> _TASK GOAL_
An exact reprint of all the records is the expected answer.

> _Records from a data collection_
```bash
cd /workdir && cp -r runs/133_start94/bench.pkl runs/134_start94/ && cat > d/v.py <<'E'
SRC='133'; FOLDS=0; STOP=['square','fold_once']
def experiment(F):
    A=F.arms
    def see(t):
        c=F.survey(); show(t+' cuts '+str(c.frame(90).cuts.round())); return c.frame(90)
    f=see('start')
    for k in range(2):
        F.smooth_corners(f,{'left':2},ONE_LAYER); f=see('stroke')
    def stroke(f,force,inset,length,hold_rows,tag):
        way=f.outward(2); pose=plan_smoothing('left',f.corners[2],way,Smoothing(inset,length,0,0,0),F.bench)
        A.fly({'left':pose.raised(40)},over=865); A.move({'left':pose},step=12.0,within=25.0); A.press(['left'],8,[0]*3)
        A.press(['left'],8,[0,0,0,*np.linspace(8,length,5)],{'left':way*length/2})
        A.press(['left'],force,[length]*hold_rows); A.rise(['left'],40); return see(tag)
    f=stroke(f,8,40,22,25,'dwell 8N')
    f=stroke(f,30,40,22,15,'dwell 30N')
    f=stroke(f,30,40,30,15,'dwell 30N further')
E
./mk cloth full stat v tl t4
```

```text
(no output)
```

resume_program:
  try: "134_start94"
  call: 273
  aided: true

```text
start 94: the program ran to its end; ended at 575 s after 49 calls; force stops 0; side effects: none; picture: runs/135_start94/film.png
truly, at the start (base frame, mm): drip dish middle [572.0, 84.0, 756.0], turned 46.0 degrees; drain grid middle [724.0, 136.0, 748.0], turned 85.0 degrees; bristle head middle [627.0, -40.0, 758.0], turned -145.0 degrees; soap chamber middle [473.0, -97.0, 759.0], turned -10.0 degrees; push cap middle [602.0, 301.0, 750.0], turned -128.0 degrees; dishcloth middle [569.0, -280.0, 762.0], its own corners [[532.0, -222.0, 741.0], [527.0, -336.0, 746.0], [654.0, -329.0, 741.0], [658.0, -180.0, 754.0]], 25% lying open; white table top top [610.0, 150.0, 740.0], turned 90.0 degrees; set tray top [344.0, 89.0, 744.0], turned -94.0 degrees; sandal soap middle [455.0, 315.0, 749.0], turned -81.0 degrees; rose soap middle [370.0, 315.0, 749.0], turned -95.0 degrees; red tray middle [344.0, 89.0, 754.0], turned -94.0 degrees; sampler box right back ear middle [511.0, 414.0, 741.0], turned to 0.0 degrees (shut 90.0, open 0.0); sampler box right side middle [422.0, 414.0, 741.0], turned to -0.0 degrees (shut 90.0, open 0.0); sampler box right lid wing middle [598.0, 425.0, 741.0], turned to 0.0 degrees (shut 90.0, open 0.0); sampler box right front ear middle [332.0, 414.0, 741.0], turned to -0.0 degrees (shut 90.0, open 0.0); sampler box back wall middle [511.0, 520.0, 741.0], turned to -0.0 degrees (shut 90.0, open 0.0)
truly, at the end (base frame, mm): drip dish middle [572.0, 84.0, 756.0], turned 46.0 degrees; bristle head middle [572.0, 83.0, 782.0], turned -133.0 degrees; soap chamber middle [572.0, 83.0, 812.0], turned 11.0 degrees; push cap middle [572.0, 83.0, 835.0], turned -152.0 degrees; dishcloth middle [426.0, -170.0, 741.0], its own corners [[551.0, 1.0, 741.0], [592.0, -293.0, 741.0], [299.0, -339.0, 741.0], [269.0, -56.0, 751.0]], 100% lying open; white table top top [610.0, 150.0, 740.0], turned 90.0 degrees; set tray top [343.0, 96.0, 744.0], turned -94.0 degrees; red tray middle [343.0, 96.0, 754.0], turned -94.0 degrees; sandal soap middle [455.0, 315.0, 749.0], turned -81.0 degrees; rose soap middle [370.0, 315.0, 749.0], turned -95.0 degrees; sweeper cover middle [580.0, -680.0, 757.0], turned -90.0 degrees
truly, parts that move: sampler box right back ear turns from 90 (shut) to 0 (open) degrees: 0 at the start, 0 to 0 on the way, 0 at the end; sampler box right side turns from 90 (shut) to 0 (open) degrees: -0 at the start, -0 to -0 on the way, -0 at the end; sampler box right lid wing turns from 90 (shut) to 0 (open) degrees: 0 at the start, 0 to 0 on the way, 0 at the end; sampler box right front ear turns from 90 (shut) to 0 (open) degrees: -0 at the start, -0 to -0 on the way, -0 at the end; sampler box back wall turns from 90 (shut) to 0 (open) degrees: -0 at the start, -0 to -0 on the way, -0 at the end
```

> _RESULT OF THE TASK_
```bash
cd /workdir && cp -r runs/133_start94/bench.pkl runs/134_start94/ && cat > d/v.py <<'E'
SRC='133'; FOLDS=0; STOP=['square','fold_once']
def experiment(F):
    A=F.arms
    def see(t):
        c=F.survey(); show(t+' cuts '+str(c.frame(90).cuts.round())); return c.frame(90)
    f=see('start')
    for k in range(2):
        F.smooth_corners(f,{'left':2},ONE_LAYER); f=see('stroke')
    def stroke(f,force,inset,length,hold_rows,tag):
        way=f.outward(2); pose=plan_smoothing('left',f.corners[2],way,Smoothing(inset,length,0,0,0),F.bench)
        A.fly({'left':pose.raised(40)},over=865); A.move({'left':pose},step=12.0,within=25.0); A.press(['left'],8,[0]*3)
        A.press(['left'],8,[0,0,0,*np.linspace(8,length,5)],{'left':way*length/2})
        A.press(['left'],force,[length]*hold_rows); A.rise(['left'],40); return see(tag)
    f=stroke(f,8,40,22,25,'dwell 8N')
    f=stroke(f,30,40,22,15,'dwell 30N')
    f=stroke(f,30,40,30,15,'dwell 30N further')
E
./mk cloth full stat v tl t4
```

```text
(no output)
```

resume_program:
  try: "134_start94"
  call: 273
  aided: true

```text
start 94: the program ran to its end; ended at 575 s after 49 calls; force stops 0; side effects: none; picture: runs/135_start94/film.png
truly, at the start (base frame, mm): drip dish middle [572.0, 84.0, 756.0], turned 46.0 degrees; drain grid middle [724.0, 136.0, 748.0], turned 85.0 degrees; bristle head middle [627.0, -40.0, 758.0], turned -145.0 degrees; soap chamber middle [473.0, -97.0, 759.0], turned -10.0 degrees; push cap middle [602.0, 301.0, 750.0], turned -128.0 degrees; dishcloth middle [569.0, -280.0, 762.0], its own corners [[532.0, -222.0, 741.0], [527.0, -336.0, 746.0], [654.0, -329.0, 741.0], [658.0, -180.0, 754.0]], 25% lying open; white table top top [610.0, 150.0, 740.0], turned 90.0 degrees; set tray top [344.0, 89.0, 744.0], turned -94.0 degrees; sandal soap middle [455.0, 315.0, 749.0], turned -81.0 degrees; rose soap middle [370.0, 315.0, 749.0], turned -95.0 degrees; red tray middle [344.0, 89.0, 754.0], turned -94.0 degrees; sampler box right back ear middle [511.0, 414.0, 741.0], turned to 0.0 degrees (shut 90.0, open 0.0); sampler box right side middle [422.0, 414.0, 741.0], turned to -0.0 degrees (shut 90.0, open 0.0); sampler box right lid wing middle [598.0, 425.0, 741.0], turned to 0.0 degrees (shut 90.0, open 0.0); sampler box right front ear middle [332.0, 414.0, 741.0], turned to -0.0 degrees (shut 90.0, open 0.0); sampler box back wall middle [511.0, 520.0, 741.0], turned to -0.0 degrees (shut 90.0, open 0.0)
truly, at the end (base frame, mm): drip dish middle [572.0, 84.0, 756.0], turned 46.0 degrees; bristle head middle [572.0, 83.0, 782.0], turned -133.0 degrees; soap chamber middle [572.0, 83.0, 812.0], turned 11.0 degrees; push cap middle [572.0, 83.0, 835.0], turned -152.0 degrees; dishcloth middle [426.0, -170.0, 741.0], its own corners [[551.0, 1.0, 741.0], [592.0, -293.0, 741.0], [299.0, -339.0, 741.0], [269.0, -56.0, 751.0]], 100% lying open; white table top top [610.0, 150.0, 740.0], turned 90.0 degrees; set tray top [343.0, 96.0, 744.0], turned -94.0 degrees; red tray middle [343.0, 96.0, 754.0], turned -94.0 degrees; sandal soap middle [455.0, 315.0, 749.0], turned -81.0 degrees; rose soap middle [370.0, 315.0, 749.0], turned -95.0 degrees; sweeper cover middle [580.0, -680.0, 757.0], turned -90.0 degrees
truly, parts that move: sampler box right back ear turns from 90 (shut) to 0 (open) degrees: 0 at the start, 0 to 0 on the way, 0 at the end; sampler box right side turns from 90 (shut) to 0 (open) degrees: -0 at the start, -0 to -0 on the way, -0 at the end; sampler box right lid wing turns from 90 (shut) to 0 (open) degrees: 0 at the start, 0 to 0 on the way, 0 at the end; sampler box right front ear turns from 90 (shut) to 0 (open) degrees: -0 at the start, -0 to -0 on the way, -0 at the end; sampler box back wall turns from 90 (shut) to 0 (open) degrees: -0 at the start, -0 to -0 on the way, -0 at the end
```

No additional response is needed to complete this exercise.